Achtsamkeit kann gut geübt und trainiert werden. Eine Möglichkeit dazu ist das Genusstraining. Einfach mal googlen ;)
Psychische Widerstandfähigkeit durch Selbstreflexion
Reflektierendes Lernen ist der interne Prozess des Untersuchens und Erkundens einer Anliegensfrage, ausgelöst durch eine Erfahrung, die Bedeutung im Hinblick auf die eigene Person schafft und klärt, und die zu einer veränderten konzeptuellen Perspektive führt (Boud et al. 1985, S. 19).
Das Ziel von Selbstreflexion ist die Erweiterung der bisherigen eigenen Perspektive durch neue Erkenntnisse und eine darauffolgende Verhaltensänderung.
Nach Aktins & Murphy (1993) lässt ich der Prozess der Selbstreflexion in drei Stufen gliedern:
- Bewusstsein über unangenehme Gefühle und Gedanken
- kritische Analyse der Situation
- Entwicklung einer neuen Perspektive auf die Situation
Achtsamkeit und Selbstreflexion sind zwei trainierbare Bestandteile der Resilienz, die wichtig ist, um Schutzfaktoren aufzubauen, die die Wahrscheinlichkeit der Entwicklung einer pschischen Störung reduzieren können.
Literaturverzeichnis:
Atkins, S., & Murphy, K. (1993). Reflection: a review of the literature. Journal of Advanced Nursing 18, 1188–1192. doi: 10.1046/j.1365-2648.1993.18081188.x
Bishop, S. R., Lau, M., Shapiro, S., Carlson, L., Anderson, N. D., Carmody, J., ... & Devins, G. (2004). Mindfulness: A proposed operational definition. Clinical psychology: Science and practice, 11(3), 230.

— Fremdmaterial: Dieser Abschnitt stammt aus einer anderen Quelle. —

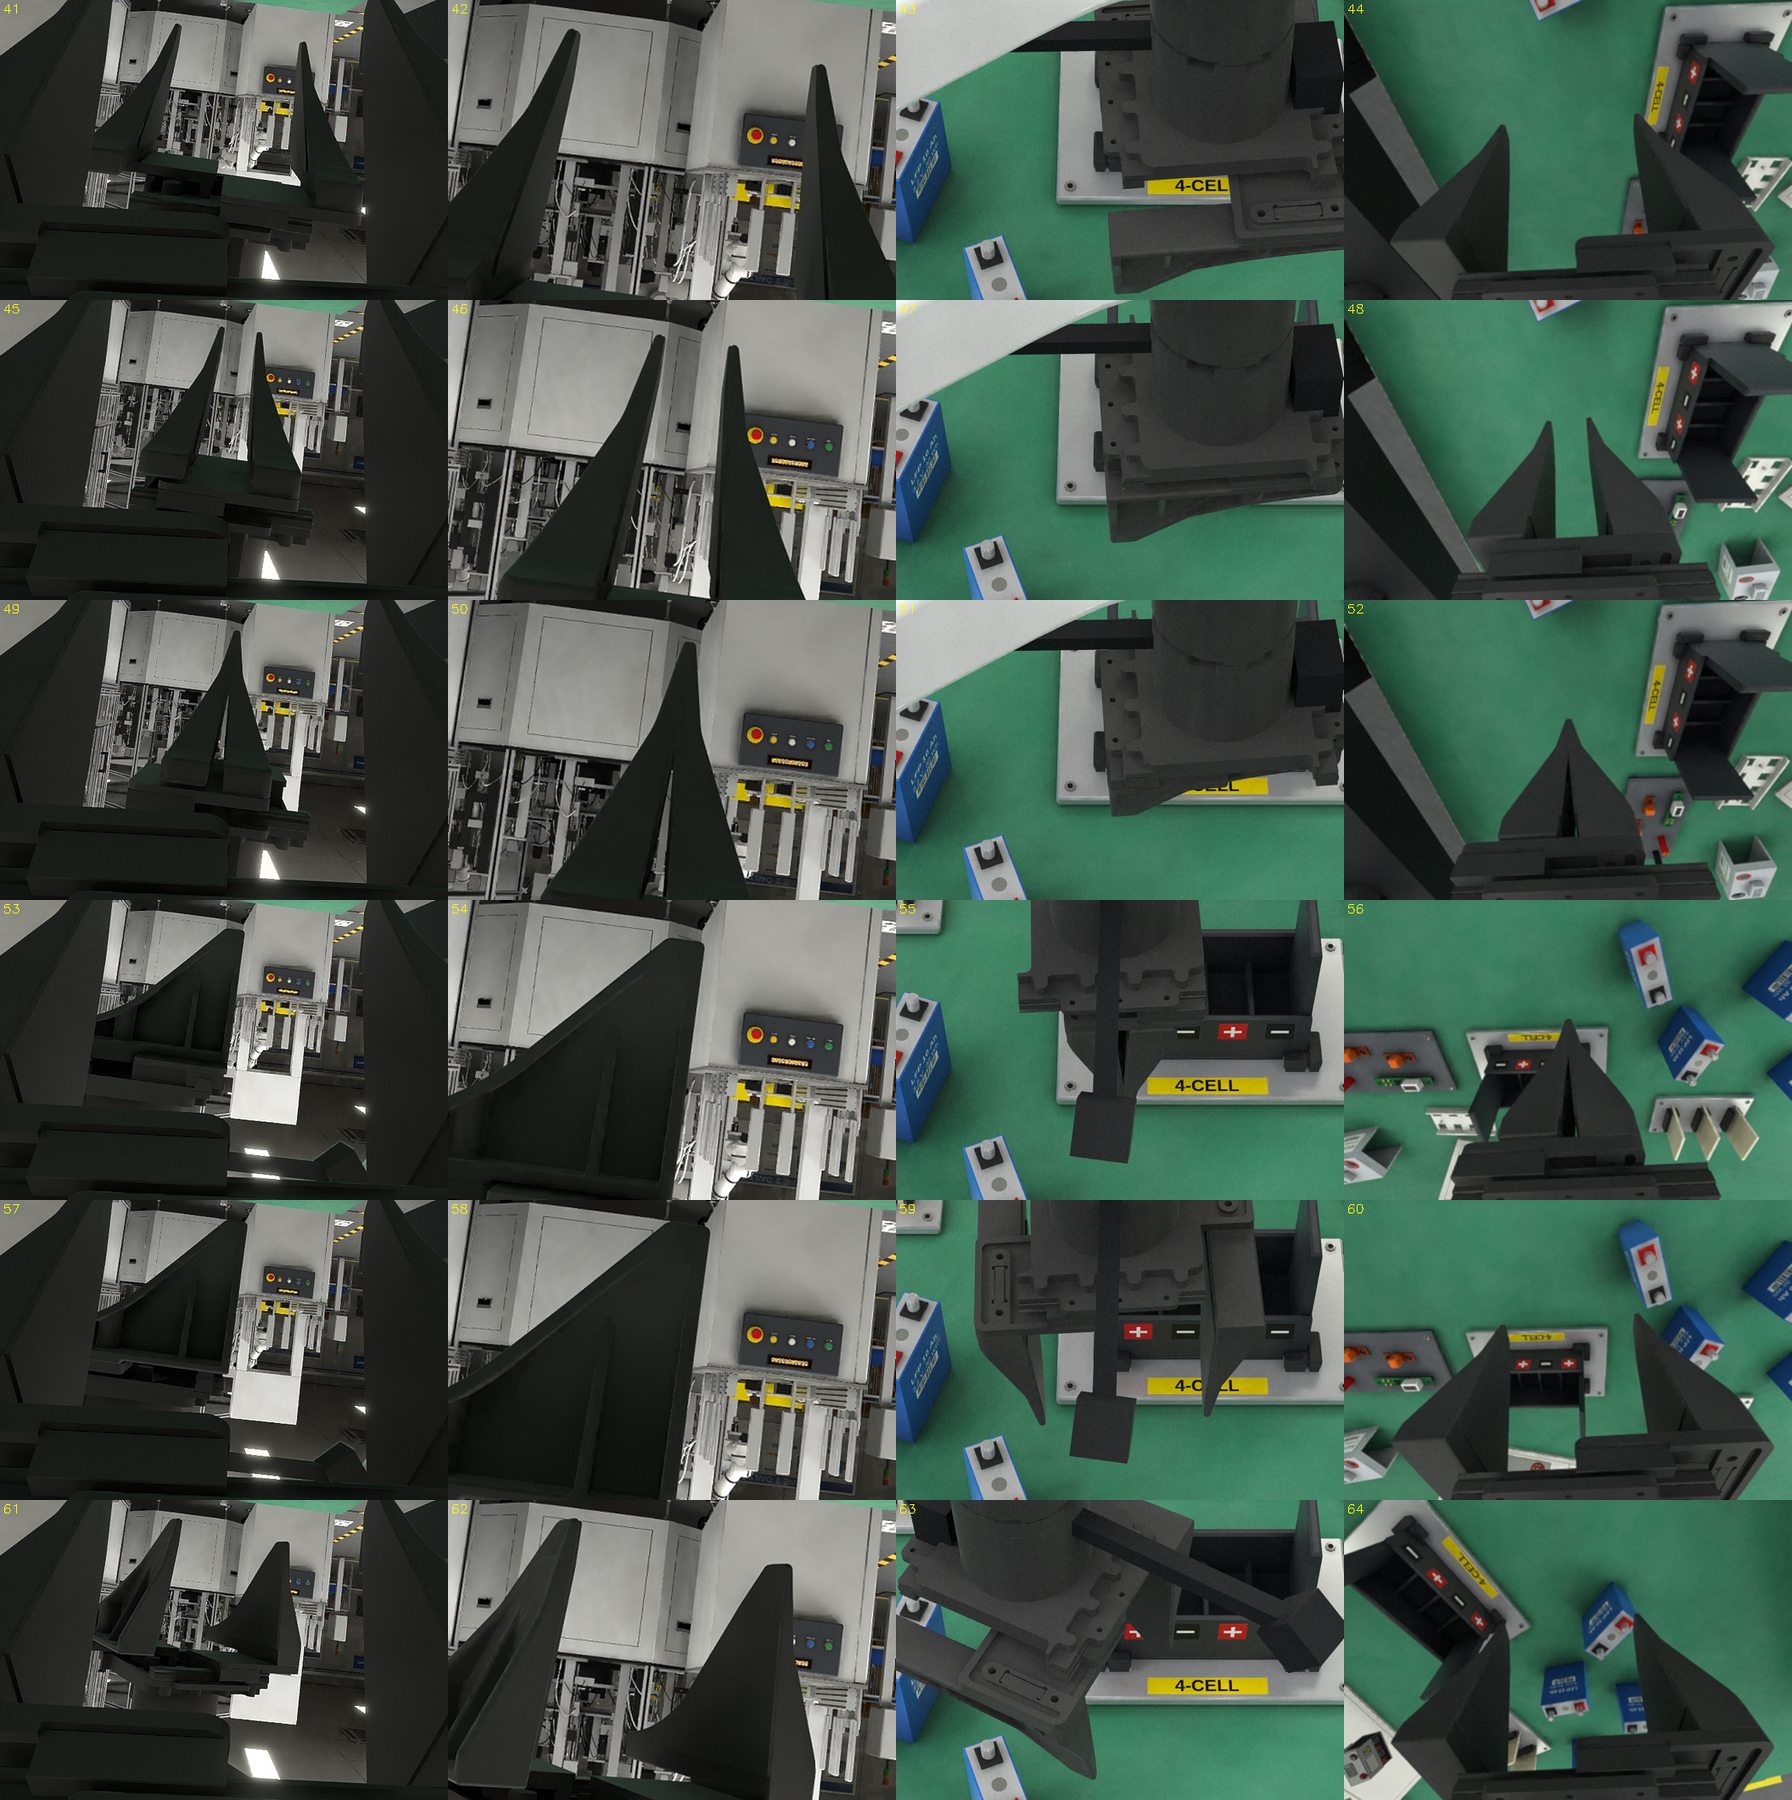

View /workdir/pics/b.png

Berking, M. (2012). Ursachen psychischer Störungen. In: Berking, M., Rief, W. (eds) Klinische Psychologie und Psychotherapie für Bachelor. Springer-Lehrbuch. Springer, Berlin, Heidelberg. https://doi.org/10.1007/978-3-642-16974-8_3
Boud, D., Keogh, R., & Walker, D. (1985). Reflection: Turning Experience into Learning. London: Kogan Page.
Werner, E. E., & Smith, R. S. (1977). Kauai’s children come of age. Honolulu: University Press of Hawaii.
Gabriel, T. (2005). Resilienz. Kritik und Perspektiven (Zeitschrift für Pädagogik 51).